Avevo voglia di star da solo, di immergermi in quella casa di allora, vicino al canale. Ho sempre immaginato che fosse caldo e le finestre aperte sulla strada, la notte era piena ma alle 3 del mattino si sentivano già cantare le allodole. Mia Madre aveva la camicia candida, c’era mio Padre, mio fratello che dormiva, mia Nonna, la levatrice. Mi hanno detto che non c’ho impiegato molto ad uscire, che ero rosso in viso e che ci volle uno sculaccione per farmi piangere. Mi furono unte le labbra col vino e succhiai il dito, poi mi accoccolai tra le braccia di mia Madre.
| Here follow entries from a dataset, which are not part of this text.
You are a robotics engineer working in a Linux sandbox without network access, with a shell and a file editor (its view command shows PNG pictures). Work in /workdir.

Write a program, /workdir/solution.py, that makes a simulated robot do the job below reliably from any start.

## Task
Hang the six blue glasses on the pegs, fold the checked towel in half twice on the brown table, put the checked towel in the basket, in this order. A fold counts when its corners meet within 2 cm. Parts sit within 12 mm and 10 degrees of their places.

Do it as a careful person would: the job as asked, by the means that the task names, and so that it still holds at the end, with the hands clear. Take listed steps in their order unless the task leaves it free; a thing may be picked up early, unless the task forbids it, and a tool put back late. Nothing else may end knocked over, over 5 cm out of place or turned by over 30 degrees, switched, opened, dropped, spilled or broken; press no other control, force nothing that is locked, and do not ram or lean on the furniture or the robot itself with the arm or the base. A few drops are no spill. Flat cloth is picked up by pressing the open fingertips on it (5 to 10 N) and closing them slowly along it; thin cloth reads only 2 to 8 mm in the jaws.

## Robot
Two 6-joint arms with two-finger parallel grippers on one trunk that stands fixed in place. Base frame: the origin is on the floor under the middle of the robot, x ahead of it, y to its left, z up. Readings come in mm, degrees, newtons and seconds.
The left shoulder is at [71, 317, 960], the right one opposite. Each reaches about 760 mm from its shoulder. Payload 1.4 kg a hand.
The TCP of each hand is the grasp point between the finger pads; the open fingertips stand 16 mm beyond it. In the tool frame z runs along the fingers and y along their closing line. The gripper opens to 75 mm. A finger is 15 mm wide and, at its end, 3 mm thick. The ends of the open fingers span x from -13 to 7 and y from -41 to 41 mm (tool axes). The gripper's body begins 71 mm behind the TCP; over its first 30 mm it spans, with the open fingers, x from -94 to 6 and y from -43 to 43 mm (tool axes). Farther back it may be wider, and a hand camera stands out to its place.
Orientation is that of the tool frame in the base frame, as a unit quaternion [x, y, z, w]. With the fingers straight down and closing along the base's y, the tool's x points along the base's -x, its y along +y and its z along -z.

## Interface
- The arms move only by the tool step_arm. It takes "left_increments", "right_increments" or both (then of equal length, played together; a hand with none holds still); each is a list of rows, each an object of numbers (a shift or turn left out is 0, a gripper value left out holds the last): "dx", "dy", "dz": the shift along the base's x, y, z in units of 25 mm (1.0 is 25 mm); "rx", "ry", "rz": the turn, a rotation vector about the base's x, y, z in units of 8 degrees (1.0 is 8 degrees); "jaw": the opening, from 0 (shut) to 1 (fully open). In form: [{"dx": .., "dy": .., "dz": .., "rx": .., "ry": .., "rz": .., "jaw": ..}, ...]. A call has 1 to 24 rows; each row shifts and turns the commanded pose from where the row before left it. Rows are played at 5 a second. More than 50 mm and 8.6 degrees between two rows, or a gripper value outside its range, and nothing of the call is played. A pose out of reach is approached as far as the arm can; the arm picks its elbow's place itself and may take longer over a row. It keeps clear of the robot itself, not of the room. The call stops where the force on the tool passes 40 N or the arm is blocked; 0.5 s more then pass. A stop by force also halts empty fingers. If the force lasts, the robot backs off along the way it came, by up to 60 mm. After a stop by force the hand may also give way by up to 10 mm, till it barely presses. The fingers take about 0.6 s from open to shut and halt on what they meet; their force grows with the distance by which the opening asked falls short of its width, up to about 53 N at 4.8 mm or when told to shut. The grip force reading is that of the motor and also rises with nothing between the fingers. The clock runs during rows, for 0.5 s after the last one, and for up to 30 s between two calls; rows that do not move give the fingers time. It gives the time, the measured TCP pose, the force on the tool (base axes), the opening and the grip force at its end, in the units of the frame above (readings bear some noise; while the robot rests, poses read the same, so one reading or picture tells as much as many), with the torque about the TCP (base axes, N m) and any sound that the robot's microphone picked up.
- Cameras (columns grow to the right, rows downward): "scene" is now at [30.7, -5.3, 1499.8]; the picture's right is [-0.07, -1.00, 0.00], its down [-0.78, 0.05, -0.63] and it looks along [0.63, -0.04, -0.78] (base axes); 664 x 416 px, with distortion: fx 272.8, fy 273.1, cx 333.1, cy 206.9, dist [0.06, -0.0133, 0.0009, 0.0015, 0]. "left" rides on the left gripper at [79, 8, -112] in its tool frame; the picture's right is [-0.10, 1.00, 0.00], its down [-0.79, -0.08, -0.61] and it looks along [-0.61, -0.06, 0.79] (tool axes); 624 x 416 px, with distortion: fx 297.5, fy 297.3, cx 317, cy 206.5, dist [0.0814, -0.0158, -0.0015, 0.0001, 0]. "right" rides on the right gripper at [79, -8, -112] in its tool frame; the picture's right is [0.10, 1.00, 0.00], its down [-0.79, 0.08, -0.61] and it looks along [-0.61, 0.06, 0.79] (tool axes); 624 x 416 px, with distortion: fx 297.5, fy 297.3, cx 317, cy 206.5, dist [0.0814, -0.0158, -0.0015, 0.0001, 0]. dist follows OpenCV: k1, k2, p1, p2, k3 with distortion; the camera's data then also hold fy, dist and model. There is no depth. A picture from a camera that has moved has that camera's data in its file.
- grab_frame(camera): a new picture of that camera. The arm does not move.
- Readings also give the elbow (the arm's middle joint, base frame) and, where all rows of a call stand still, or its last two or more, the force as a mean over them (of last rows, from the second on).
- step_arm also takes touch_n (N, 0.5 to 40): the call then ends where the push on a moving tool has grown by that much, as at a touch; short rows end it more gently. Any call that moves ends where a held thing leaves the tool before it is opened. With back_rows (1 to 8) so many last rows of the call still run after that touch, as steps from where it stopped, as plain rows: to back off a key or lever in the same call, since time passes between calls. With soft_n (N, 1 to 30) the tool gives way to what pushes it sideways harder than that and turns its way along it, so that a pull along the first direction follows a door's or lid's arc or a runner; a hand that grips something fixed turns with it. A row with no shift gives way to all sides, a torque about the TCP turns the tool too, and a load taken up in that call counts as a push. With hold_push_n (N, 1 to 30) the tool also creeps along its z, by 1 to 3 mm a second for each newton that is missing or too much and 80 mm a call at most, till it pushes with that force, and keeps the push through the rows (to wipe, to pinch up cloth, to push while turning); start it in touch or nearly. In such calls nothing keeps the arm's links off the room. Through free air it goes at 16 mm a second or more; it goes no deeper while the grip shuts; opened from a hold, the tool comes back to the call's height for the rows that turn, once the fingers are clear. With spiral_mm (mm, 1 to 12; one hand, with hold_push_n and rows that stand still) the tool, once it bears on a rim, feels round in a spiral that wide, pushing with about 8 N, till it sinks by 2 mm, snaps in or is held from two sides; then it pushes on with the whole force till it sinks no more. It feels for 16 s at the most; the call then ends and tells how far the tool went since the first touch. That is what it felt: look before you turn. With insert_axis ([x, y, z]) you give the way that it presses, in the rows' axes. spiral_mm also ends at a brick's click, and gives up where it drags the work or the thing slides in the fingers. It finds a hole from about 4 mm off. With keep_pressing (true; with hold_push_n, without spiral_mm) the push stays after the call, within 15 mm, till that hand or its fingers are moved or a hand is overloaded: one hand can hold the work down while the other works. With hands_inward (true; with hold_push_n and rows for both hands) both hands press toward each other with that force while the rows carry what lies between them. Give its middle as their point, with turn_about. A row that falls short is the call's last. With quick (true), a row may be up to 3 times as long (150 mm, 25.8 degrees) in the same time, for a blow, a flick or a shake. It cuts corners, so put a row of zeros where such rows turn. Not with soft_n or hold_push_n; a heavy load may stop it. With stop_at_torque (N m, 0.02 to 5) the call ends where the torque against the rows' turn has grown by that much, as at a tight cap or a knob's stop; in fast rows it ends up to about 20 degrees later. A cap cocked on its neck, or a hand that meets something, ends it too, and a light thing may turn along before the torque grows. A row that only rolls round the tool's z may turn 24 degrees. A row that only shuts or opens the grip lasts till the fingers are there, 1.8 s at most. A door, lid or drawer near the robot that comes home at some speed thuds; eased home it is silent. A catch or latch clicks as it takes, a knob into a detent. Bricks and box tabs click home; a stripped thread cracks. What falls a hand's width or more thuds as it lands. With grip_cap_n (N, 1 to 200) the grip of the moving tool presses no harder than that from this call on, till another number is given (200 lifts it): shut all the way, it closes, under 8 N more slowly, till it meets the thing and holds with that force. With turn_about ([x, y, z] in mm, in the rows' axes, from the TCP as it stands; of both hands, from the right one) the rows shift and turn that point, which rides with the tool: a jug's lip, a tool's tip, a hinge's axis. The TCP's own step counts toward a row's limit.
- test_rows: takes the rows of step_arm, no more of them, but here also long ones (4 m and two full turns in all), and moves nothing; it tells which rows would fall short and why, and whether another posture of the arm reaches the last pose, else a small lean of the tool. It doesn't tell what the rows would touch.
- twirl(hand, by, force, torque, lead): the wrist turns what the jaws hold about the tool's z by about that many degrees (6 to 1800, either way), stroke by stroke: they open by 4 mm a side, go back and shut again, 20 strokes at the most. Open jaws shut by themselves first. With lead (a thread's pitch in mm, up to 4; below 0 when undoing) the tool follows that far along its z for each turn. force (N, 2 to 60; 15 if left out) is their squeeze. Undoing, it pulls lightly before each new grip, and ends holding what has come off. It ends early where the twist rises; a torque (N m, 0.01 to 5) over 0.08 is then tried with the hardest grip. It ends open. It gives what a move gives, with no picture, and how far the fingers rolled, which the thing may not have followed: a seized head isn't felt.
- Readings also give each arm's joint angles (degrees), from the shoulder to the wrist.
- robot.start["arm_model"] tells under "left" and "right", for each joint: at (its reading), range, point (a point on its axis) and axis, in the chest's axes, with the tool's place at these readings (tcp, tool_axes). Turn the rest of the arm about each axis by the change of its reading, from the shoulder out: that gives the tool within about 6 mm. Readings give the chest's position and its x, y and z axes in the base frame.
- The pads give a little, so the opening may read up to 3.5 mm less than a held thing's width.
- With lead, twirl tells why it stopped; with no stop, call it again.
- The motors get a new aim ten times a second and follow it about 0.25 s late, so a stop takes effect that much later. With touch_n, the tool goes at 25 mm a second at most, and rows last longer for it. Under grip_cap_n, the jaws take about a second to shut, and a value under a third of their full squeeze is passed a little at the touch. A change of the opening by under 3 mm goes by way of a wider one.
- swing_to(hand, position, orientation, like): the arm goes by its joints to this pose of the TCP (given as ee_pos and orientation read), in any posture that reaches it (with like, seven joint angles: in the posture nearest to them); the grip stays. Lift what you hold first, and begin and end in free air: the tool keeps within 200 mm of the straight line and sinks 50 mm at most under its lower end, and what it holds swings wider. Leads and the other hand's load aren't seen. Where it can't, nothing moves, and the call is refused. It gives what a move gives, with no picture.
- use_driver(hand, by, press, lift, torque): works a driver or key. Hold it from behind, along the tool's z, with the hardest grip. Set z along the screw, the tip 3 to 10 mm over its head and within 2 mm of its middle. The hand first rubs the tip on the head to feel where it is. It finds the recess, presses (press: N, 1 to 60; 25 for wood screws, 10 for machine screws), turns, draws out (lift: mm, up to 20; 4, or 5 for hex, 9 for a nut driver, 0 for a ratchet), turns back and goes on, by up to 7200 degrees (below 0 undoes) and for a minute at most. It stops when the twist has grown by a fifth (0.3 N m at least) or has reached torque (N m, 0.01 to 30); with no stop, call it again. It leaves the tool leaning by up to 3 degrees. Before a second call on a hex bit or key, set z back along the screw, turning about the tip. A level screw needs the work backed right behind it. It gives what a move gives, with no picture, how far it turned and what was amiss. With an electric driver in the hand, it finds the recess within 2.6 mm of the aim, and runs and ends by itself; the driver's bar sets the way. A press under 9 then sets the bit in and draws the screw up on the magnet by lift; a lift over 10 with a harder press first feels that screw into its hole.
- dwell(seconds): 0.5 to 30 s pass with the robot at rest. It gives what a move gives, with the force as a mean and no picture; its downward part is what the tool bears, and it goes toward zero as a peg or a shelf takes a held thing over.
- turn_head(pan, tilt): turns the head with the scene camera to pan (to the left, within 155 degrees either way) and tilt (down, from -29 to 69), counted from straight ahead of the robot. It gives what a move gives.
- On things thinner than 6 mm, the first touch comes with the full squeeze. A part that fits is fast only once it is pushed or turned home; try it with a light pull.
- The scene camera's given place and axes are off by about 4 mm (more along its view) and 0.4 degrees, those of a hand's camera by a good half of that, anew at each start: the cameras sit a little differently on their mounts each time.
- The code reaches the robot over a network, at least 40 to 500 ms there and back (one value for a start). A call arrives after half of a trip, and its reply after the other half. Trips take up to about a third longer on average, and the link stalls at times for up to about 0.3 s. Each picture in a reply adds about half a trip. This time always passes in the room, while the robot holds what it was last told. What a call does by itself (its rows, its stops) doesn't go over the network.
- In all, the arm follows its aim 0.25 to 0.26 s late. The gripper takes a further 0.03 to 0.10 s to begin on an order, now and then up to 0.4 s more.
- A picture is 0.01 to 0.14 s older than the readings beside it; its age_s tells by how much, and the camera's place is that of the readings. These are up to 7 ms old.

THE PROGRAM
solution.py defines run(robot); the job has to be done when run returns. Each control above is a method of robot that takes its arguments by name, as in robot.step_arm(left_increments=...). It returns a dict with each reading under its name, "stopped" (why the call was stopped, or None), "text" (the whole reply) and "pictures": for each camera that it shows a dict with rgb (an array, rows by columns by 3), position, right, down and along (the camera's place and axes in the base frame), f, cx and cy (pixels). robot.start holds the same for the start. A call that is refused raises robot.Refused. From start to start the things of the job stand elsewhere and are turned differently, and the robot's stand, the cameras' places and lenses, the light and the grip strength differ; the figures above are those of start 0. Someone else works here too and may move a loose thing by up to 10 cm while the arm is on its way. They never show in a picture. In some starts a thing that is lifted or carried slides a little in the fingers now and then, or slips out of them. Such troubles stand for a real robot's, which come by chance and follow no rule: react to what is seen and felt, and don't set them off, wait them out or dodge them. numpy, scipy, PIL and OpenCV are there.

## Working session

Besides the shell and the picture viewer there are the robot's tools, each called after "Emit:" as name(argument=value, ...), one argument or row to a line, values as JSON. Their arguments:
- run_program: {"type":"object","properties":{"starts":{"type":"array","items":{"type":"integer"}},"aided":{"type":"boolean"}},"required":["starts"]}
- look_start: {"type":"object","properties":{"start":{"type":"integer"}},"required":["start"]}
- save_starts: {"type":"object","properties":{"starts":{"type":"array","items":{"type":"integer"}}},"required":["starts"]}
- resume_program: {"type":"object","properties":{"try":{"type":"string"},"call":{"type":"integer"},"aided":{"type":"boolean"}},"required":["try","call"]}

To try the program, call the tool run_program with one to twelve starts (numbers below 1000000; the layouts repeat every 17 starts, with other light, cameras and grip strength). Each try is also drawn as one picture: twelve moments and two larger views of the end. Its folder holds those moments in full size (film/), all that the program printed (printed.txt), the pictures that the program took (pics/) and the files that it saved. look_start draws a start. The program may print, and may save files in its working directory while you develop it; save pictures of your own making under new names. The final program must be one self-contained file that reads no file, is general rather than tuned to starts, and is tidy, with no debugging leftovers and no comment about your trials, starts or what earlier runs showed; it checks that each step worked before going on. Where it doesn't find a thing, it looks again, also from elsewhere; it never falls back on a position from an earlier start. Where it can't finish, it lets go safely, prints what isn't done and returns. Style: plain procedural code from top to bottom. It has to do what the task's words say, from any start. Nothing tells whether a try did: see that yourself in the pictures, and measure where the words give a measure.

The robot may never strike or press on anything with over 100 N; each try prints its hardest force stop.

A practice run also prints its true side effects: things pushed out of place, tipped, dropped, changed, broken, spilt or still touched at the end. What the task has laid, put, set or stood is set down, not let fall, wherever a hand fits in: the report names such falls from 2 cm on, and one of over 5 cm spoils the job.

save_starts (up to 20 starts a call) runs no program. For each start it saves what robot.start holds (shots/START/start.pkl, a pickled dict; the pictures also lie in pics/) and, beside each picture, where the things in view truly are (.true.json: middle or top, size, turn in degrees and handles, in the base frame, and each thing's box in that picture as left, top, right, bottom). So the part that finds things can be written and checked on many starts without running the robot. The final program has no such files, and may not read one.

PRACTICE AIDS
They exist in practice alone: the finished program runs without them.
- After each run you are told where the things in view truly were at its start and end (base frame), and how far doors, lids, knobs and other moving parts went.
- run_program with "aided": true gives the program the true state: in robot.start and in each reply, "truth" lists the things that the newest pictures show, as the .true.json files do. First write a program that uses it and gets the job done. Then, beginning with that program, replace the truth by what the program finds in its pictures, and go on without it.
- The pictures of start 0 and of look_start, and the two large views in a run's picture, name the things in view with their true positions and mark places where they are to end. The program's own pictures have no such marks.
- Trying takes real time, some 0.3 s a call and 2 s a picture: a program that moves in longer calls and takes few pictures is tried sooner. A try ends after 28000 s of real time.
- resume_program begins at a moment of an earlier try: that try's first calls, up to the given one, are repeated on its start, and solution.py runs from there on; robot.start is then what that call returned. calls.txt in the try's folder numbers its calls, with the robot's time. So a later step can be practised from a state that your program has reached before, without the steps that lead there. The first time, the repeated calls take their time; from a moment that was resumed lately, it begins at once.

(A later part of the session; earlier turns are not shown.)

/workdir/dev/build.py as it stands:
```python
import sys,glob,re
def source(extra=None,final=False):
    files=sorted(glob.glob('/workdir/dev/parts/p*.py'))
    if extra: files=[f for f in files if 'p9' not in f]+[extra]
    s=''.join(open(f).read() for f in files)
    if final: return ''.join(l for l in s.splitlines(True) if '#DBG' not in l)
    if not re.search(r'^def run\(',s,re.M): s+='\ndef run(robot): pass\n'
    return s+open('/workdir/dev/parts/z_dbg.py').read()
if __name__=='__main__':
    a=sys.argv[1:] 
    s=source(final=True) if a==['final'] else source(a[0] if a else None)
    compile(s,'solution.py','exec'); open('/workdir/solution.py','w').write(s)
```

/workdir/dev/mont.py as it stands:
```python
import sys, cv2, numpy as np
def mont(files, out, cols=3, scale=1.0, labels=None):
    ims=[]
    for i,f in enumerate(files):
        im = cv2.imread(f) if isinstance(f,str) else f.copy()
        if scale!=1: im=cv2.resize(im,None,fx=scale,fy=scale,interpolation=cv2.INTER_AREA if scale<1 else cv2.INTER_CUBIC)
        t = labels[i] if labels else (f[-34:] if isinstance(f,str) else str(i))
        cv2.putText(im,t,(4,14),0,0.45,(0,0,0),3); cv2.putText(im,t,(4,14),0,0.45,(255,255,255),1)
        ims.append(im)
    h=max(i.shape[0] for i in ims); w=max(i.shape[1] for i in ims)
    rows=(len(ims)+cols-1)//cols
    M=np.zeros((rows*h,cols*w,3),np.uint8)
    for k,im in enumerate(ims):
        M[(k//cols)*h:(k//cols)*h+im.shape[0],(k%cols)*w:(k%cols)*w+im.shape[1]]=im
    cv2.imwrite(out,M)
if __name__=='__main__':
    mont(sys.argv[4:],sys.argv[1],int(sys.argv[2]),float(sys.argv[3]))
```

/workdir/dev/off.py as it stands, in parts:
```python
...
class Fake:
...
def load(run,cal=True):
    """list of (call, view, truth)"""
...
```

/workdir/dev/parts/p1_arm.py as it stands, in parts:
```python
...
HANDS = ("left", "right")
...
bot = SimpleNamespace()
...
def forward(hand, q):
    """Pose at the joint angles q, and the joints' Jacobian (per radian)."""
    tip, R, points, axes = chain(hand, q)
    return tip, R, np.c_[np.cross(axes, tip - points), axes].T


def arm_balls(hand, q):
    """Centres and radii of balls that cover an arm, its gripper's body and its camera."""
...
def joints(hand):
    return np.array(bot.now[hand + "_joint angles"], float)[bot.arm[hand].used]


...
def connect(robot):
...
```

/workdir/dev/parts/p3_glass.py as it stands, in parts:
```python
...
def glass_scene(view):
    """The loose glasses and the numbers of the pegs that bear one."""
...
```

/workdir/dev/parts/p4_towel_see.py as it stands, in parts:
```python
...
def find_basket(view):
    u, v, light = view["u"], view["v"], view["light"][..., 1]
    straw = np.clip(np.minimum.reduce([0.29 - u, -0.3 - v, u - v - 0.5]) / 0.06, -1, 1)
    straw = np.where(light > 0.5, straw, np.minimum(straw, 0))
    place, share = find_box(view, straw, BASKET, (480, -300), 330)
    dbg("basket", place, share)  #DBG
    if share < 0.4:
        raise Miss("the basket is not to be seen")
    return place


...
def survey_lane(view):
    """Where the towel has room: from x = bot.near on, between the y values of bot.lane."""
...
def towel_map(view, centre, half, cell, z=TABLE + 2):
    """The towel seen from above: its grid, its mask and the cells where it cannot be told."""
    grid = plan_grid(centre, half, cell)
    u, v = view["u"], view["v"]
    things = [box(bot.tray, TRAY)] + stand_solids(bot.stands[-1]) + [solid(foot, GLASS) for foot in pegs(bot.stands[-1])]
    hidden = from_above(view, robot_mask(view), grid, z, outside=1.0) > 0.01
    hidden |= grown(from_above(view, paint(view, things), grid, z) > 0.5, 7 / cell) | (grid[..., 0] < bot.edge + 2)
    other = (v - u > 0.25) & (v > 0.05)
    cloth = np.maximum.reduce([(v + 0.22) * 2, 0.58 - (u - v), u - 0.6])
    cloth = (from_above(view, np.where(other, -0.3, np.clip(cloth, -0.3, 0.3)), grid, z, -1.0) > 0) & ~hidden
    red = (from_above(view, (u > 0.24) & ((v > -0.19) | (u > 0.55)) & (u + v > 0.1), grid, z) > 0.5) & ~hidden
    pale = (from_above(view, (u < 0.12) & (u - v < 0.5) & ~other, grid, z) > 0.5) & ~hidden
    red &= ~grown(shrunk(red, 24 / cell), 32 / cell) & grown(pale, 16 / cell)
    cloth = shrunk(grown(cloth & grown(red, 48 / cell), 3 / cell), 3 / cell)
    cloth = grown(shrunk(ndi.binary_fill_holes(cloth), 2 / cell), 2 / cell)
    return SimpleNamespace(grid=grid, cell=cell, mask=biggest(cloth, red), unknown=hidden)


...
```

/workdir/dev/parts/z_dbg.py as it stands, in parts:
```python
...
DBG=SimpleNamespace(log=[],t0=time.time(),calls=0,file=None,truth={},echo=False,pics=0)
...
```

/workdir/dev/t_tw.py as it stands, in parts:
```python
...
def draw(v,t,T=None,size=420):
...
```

Ricevetti baci da tutti, mio fratello si svegliò e chiese chi ero, così ebbi anche un nome. Poi mi addormentai, la stanza pian piano si vuotò e arrivò il primo mattino.
A questo pensavo in mezzo ai monti e bevendo il vino rosso con l’albergatore, che mi aveva atteso, mi augurai buon compleanno. Gli auguri di chi mi amava erano già arrivati, adesso toccava a me volermi bene.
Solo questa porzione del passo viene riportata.